Come see my Starship Troopers Page!
"The true gift of animals is deviant sexual behavior."
- Skubbles, a dolphin
Golly wings!  I sure wish I was YOUR panties! ************************************
PoRnFreAk Strikes Again!
Come taste my yogurt!
"It never seems like Mom if you pretend she's an android."
- me
"Saturday night, you will feel my full force atom flip."
- El Ricardo

Baby calls it fun.  I call it baby football. So I hope you people feel good about yourselves, because I don't remember my friends and I being as stupid as your kids when we were eight. Maybe it's because of all these drugs the kids are taking these days.
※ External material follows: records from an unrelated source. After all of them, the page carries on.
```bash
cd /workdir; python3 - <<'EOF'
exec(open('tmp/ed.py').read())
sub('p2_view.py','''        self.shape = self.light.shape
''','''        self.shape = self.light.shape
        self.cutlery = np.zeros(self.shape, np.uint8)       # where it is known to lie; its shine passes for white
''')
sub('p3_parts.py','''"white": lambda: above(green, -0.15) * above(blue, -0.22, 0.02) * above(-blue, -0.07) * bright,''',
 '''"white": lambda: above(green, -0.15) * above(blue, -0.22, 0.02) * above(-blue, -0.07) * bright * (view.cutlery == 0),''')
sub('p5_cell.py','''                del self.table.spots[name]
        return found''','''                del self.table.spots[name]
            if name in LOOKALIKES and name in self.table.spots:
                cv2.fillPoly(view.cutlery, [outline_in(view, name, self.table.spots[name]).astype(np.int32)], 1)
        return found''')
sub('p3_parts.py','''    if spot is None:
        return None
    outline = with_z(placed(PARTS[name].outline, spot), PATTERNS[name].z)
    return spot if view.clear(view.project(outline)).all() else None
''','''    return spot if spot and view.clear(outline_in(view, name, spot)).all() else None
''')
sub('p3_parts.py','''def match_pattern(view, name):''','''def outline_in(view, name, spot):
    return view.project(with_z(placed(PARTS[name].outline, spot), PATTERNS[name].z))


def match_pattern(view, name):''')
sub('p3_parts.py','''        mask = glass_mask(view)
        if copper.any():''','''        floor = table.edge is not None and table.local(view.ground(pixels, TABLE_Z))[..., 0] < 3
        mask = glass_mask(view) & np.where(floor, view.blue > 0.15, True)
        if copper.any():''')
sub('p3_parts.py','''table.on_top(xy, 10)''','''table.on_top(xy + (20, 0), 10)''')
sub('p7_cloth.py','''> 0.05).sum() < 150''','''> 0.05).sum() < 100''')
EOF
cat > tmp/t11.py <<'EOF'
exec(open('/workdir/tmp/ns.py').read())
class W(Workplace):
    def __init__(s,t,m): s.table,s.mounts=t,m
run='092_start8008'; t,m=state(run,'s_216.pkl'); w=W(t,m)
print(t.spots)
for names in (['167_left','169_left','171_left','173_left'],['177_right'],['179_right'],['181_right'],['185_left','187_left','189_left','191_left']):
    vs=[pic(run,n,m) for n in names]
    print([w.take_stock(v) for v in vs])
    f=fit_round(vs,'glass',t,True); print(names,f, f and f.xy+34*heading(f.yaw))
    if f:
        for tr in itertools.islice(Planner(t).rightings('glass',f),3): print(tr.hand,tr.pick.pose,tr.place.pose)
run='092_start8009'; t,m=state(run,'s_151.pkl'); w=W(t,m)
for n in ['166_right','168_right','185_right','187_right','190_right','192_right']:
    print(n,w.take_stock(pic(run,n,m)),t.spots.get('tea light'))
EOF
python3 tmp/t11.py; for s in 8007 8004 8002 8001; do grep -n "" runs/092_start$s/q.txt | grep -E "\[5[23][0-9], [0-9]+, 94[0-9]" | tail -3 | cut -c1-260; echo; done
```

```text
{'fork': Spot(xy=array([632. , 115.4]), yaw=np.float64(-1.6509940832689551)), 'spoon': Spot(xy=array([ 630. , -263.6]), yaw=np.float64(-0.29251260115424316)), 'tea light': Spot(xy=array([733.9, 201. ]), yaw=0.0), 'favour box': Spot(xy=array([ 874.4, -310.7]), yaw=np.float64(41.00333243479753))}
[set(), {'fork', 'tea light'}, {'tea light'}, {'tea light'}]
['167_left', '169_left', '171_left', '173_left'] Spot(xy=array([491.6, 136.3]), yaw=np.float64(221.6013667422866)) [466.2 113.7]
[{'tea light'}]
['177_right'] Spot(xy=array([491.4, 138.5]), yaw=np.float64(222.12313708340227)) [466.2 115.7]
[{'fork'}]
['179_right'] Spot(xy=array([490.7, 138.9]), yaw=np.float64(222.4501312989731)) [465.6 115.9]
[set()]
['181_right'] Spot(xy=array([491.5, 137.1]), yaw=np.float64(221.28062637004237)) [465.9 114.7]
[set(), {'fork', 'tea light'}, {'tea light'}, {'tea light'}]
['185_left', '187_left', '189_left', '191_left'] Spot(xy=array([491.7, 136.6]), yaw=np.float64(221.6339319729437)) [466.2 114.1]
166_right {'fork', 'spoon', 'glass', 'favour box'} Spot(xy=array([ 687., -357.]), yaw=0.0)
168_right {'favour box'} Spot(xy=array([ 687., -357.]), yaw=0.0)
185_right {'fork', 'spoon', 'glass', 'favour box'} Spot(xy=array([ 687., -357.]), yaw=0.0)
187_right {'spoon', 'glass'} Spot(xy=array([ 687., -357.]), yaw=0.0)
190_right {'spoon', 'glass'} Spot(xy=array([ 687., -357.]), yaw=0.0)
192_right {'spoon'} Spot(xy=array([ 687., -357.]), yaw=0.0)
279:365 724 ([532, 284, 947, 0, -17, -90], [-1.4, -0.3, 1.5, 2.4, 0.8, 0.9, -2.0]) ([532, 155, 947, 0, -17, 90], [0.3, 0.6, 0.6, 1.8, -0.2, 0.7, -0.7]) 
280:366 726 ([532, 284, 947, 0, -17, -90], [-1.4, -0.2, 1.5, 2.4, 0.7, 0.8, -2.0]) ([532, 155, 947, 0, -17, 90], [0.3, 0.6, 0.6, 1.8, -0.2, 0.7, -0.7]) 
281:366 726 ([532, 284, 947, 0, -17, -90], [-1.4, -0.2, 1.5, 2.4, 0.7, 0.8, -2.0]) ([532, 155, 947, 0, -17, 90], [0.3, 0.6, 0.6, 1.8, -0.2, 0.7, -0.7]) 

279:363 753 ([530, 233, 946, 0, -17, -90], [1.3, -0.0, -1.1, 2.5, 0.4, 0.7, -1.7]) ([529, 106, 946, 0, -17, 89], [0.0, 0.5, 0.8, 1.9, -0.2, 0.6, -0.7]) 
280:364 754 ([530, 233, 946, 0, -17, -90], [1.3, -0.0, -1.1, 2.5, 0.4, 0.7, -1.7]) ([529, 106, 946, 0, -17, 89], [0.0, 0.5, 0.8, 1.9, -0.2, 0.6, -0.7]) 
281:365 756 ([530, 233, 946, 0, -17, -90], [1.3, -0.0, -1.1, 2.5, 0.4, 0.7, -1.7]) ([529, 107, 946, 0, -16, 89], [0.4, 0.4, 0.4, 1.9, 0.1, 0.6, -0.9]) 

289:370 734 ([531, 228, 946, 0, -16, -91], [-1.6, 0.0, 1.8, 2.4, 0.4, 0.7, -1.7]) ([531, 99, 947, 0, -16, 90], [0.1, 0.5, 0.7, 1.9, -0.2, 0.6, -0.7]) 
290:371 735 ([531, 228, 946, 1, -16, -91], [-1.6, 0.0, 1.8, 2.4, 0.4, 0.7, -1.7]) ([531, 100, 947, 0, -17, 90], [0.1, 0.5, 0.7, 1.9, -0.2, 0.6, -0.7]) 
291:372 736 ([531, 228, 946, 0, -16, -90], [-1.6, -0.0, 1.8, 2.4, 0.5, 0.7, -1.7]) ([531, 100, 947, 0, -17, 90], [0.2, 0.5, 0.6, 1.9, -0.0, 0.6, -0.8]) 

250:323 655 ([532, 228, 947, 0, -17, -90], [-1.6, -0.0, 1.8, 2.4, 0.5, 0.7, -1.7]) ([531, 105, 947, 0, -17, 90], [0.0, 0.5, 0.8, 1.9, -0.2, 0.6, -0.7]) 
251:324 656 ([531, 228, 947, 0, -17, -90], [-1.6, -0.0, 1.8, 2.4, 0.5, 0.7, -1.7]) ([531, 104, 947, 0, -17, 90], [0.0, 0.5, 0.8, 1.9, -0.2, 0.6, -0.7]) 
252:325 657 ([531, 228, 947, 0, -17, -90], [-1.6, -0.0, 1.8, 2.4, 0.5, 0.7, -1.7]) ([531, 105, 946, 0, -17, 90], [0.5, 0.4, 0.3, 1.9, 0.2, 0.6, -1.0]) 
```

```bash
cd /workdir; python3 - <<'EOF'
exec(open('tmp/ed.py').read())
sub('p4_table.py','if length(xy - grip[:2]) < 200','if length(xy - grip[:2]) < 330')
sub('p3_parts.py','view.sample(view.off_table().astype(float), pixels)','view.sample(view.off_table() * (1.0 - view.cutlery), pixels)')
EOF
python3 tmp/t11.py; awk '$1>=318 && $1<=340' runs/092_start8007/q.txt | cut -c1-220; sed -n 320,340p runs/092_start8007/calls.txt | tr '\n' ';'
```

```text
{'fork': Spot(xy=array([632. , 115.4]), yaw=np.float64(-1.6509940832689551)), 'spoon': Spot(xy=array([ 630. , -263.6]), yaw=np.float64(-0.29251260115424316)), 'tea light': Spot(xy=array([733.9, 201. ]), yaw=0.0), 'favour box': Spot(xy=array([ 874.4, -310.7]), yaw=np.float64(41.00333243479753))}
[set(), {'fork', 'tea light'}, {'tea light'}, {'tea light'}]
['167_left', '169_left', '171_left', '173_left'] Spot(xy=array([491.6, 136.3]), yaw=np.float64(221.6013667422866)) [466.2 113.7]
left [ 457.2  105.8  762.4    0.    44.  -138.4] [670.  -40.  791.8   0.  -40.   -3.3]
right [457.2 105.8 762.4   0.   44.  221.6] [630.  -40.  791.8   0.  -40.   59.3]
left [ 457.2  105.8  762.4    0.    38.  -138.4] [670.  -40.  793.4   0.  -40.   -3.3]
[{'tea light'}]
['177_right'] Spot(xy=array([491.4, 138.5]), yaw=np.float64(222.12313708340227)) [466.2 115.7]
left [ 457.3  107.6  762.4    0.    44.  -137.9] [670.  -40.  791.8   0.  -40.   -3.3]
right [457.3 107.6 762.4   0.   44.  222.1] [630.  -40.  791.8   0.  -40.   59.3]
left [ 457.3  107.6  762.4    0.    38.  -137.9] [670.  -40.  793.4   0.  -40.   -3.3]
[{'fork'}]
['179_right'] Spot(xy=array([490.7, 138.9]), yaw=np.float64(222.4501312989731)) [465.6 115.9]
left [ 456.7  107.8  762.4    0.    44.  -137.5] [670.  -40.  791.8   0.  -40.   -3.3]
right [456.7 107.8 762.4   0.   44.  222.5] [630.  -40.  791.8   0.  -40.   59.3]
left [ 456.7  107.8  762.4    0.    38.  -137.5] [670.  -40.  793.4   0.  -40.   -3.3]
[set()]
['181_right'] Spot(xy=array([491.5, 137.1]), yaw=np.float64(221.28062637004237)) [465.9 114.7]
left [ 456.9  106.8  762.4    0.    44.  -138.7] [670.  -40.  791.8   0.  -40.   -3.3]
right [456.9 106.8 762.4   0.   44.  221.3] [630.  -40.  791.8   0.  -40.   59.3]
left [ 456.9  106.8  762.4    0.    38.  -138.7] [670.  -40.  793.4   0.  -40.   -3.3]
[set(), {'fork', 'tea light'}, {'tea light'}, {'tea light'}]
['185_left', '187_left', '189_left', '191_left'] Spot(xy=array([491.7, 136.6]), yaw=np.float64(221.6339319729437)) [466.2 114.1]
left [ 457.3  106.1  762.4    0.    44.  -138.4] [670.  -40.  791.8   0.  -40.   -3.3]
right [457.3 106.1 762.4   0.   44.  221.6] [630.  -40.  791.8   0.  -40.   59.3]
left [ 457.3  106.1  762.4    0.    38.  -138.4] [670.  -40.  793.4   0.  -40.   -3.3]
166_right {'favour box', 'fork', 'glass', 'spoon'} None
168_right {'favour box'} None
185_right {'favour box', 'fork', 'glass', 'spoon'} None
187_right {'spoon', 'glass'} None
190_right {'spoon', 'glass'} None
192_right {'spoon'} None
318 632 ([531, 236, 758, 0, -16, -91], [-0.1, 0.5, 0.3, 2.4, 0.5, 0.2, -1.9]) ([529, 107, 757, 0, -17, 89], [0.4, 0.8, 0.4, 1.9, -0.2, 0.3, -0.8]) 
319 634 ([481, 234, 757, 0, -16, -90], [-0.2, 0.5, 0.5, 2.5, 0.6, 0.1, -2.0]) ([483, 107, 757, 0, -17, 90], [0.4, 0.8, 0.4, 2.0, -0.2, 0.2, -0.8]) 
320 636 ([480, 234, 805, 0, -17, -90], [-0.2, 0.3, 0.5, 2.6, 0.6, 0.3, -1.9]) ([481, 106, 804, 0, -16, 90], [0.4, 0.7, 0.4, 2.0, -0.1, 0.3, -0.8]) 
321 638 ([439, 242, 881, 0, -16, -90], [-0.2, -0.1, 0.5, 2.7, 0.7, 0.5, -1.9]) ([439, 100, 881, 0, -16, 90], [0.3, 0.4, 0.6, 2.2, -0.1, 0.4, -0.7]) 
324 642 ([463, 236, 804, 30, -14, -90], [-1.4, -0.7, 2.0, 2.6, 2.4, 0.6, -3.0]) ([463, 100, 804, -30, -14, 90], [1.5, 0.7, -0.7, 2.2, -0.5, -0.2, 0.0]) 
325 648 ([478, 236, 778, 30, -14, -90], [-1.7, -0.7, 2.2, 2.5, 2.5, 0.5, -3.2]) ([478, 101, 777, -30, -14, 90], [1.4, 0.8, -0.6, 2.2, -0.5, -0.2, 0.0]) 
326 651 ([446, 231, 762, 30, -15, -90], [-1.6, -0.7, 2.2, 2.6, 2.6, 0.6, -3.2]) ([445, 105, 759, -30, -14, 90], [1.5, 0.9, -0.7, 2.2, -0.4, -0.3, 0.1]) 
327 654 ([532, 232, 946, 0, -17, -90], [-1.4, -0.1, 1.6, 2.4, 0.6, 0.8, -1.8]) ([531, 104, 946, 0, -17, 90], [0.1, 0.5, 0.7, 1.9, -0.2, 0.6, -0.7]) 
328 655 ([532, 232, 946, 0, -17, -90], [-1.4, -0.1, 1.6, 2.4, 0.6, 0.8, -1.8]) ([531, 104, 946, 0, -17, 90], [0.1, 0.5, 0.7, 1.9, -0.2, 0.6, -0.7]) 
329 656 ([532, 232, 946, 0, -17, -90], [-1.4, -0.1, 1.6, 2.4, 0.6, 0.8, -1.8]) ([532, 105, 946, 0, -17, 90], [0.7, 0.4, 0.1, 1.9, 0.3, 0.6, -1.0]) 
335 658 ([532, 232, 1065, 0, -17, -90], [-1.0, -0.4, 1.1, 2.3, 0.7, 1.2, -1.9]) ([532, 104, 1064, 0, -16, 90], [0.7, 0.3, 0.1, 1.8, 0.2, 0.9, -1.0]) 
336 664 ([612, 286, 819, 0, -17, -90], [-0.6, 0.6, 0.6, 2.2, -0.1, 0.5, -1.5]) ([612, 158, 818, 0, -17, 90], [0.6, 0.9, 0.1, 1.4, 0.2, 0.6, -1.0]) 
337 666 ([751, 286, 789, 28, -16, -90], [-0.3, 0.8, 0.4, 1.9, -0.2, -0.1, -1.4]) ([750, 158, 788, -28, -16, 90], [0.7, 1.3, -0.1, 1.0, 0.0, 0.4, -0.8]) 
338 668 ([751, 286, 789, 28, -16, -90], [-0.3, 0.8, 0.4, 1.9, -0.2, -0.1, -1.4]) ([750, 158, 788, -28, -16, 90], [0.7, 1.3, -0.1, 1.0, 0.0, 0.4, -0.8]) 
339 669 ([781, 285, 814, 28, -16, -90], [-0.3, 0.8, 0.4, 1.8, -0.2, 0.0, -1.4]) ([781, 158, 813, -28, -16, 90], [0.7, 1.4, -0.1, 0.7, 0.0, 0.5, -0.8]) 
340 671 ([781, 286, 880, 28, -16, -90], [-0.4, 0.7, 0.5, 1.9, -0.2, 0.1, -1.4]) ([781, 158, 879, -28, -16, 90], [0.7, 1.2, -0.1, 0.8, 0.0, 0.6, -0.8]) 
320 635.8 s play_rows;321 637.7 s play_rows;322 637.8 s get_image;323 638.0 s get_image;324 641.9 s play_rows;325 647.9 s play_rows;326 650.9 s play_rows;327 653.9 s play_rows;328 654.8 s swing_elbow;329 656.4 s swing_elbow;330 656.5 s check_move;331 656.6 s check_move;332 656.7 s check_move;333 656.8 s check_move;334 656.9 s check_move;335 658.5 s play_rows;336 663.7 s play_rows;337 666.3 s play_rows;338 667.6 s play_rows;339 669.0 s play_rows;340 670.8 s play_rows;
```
Maybe it's because of all this damn violence on TV. Well let me tell you what it is. It's the fact that there are no new episodes of the A-team. Children everywhere have no concept of how to form an invincible strike team. Where are the positive role models that were Murdoch, Face, Hannibal, and BA? You know, besides the Backstreet Boys.

Let me tell you why I started my crack habit. It's because I didn't want anyone to think that those anti-drug commericals worked on me. If you want people to stay off drugs, it's going to take a lot more than a gimmicky little fried egg to educate them. Because I'd rather be a god damn crack whore than one of the geeks that just says no in the after school special. Sure you get really skinny and freaky, and you have to steal your parents' furniture to feed your habit, but at least you're not that freckled dork that stands next to GI Joe and proclaims how cool it is not to do drugs. You do know that summer camp is all about gay sex, right?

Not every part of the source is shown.